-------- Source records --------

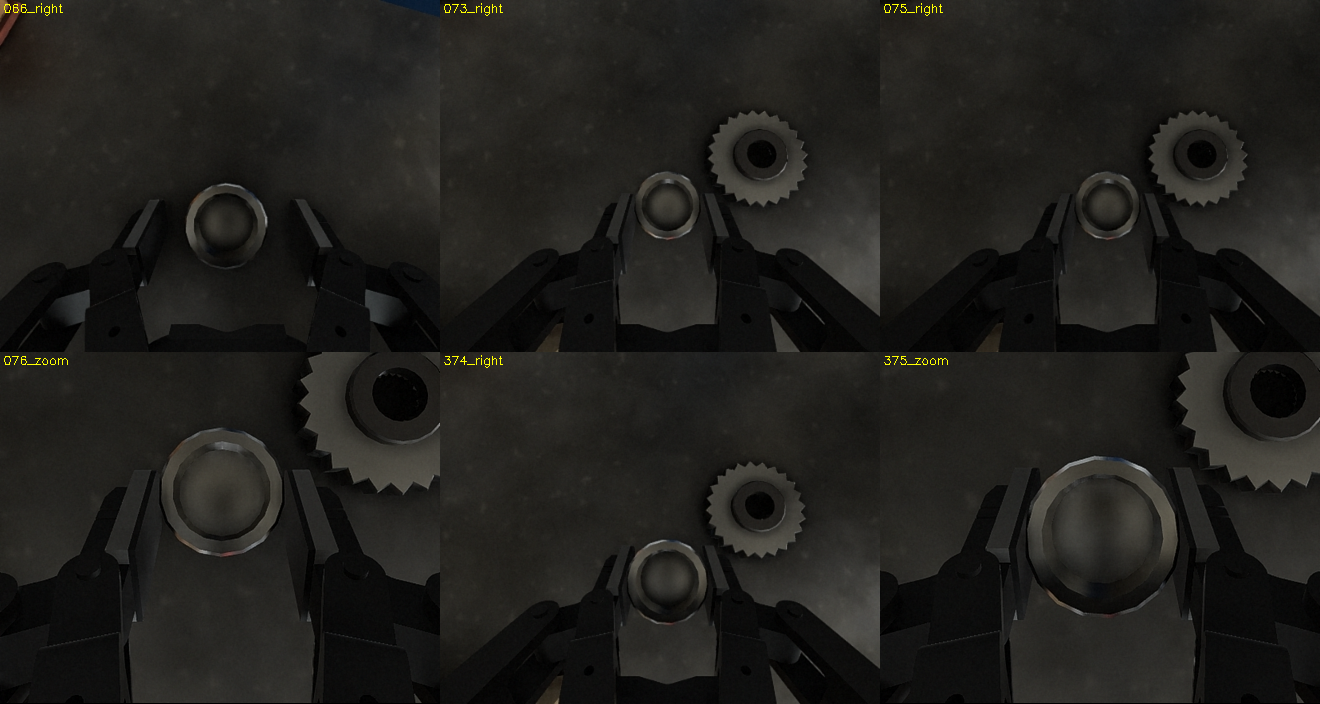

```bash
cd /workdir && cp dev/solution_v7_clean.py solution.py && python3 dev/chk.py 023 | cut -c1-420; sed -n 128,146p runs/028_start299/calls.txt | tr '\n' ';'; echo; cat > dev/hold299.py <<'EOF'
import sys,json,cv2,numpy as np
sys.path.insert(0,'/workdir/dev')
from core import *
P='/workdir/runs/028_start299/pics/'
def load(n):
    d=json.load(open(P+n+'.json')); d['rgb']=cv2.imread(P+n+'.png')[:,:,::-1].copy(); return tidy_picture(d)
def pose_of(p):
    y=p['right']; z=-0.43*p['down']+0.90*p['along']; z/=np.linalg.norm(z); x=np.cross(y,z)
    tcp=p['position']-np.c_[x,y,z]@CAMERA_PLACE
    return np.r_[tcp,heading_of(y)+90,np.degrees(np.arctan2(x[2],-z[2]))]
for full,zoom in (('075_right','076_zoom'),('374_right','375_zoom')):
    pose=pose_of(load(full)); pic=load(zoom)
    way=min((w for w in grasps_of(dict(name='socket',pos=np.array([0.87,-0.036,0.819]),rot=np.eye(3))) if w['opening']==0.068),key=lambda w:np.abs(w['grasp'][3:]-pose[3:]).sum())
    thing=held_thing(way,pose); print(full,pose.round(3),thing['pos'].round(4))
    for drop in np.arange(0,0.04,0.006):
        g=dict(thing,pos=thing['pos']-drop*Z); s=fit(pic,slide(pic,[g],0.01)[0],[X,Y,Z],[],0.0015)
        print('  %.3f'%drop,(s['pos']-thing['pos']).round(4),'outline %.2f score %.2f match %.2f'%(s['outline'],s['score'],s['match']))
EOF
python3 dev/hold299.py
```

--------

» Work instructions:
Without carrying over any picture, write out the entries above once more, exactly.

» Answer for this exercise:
```bash
cd /workdir && cp dev/solution_v7_clean.py solution.py && python3 dev/chk.py 023 | cut -c1-420; sed -n 128,146p runs/028_start299/calls.txt | tr '\n' ';'; echo; cat > dev/hold299.py <<'EOF'
import sys,json,cv2,numpy as np
sys.path.insert(0,'/workdir/dev')
from core import *
P='/workdir/runs/028_start299/pics/'
def load(n):
    d=json.load(open(P+n+'.json')); d['rgb']=cv2.imread(P+n+'.png')[:,:,::-1].copy(); return tidy_picture(d)
def pose_of(p):
    y=p['right']; z=-0.43*p['down']+0.90*p['along']; z/=np.linalg.norm(z); x=np.cross(y,z)
    tcp=p['position']-np.c_[x,y,z]@CAMERA_PLACE
    return np.r_[tcp,heading_of(y)+90,np.degrees(np.arctan2(x[2],-z[2]))]
for full,zoom in (('075_right','076_zoom'),('374_right','375_zoom')):
    pose=pose_of(load(full)); pic=load(zoom)
    way=min((w for w in grasps_of(dict(name='socket',pos=np.array([0.87,-0.036,0.819]),rot=np.eye(3))) if w['opening']==0.068),key=lambda w:np.abs(w['grasp'][3:]-pose[3:]).sum())
    thing=held_thing(way,pose); print(full,pose.round(3),thing['pos'].round(4))
    for drop in np.arange(0,0.04,0.006):
        g=dict(thing,pos=thing['pos']-drop*Z); s=fit(pic,slide(pic,[g],0.01)[0],[X,Y,Z],[],0.0015)
        print('  %.3f'%drop,(s['pos']-thing['pos']).round(4),'outline %.2f score %.2f match %.2f'%(s['outline'],s['score'],s['match']))
EOF
python3 dev/hold299.py
```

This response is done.